Juan Casiano (+hacia el 435) es el “teórico” del monacato occidental. Discípulo aventajado de Evagrio Póntico (al cual, sin embargo, nunca menciona), supo adaptar las enseñanzas de éste a las necesidades del espíritu latino. En sus obras: Instituciones y Conferencias (o Colaciones), puso los fundamentos para una nueva espiritualidad cristiana occidental.

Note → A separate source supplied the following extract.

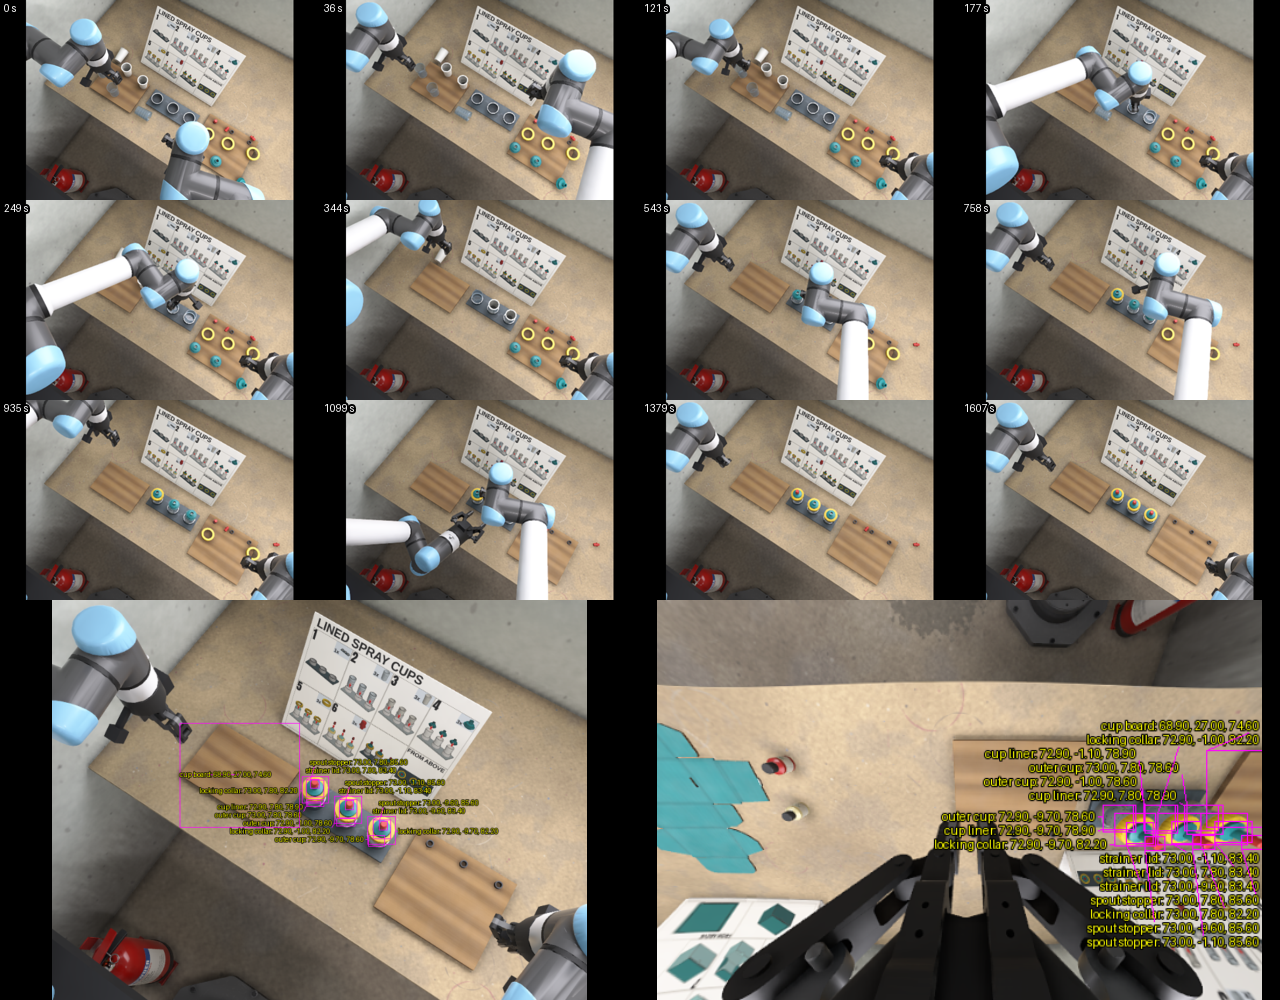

«La renuncia (al mundo) no es otra cosa sino la marca de la cruz y de la mortificación..., porque según la palabra del Apóstol, “tú estás crucificado para el mundo, como el mundo lo está para ti” (Ga 6,14)... Y nuestra cruz es el temor del Señor... Por este temor los que se ejercitan en el camino de la perfección, adquieren la conversión, la purificación de sus vicios y la práctica de las virtudes. Una vez que ese temor ha penetrado el espíritu del hombre, entonces engendra el desprecio de todas las cosas, el olvido de los parientes y el horror del mundo. Este desprecio y privación de todos los bienes conduce a la humildad... De la humildad procede la mortificación de las (propias) voluntades. Esta mortificación arranca y saca todos los vicios. La expulsión de los vicios permite que las virtudes fructifiquen y se multipliquen. La fecundidad de las virtudes hace adquirir la pureza de corazón. Por la pureza de corazón se posee la perfección de la caridad apostólica»(8).

Continuación

(1) G. M. Colombás, El monacato primitivo. Hombres, hechos, costumbres, instituciones, Madrid, 1974, pp. 211-214 (BAC 351).
(2) Agustín de Hipona, Sobre las costumbres de la Iglesia católica 1,33,70-71; traducción de Teófilo Prieto en Obras de San Agustín, Madrid 1948, T. IV, pp. 344-345 (BAC 30). Cf. Juan Casiano, Conferencias 8,6,14-15.
(3) Jerónimo, Epístola 52,7 (a Nepociano presbítero; año 394); ed. J. Labourt, Saint Jérôme. Lettres, Paris, Société d'Editions “Les Belles Lettres”, 1951, t. II, pp. 181-182 (Col. des Universités de France).
(4) Sulpicio Severo (+ hacia el 420/25), Diálogos III (II), 10.
(5) Agustín de Hipona, Epístola 48,3 (a Eudoxio abad; hacia el 398); traducción de Lope Cilleruelo en Obras de San Agustín, Madrid 1986, T. VIII, pp. 314-315 (BAC 69).
(6) Agustín de Hipona, Sermón 350/A, 4 (Mai 14); traducción de Pío de Luis en Obras de San Agustín, Madrid 1985, pp. 170-171 (BAC 461). La homilía se puede colocar hacia el 399.
(7) Regla de los Cuatro Padres 1,8-12.15-17; 2,3-4.7-9; traducción en CuadMon 19 (1984), pp. 262-263. Esta Regla fue compuesta, probablemente, a comienzos del siglo V.
(8) Juan Casiano, Instituciones IV, 34.35.39.43; ed. J. C. Guy en Jean Cassien. Institutions Cénobitiques, Paris, pp. 172-175. 178-179. 184-185 (Col. Sources Chrétiennes, 109).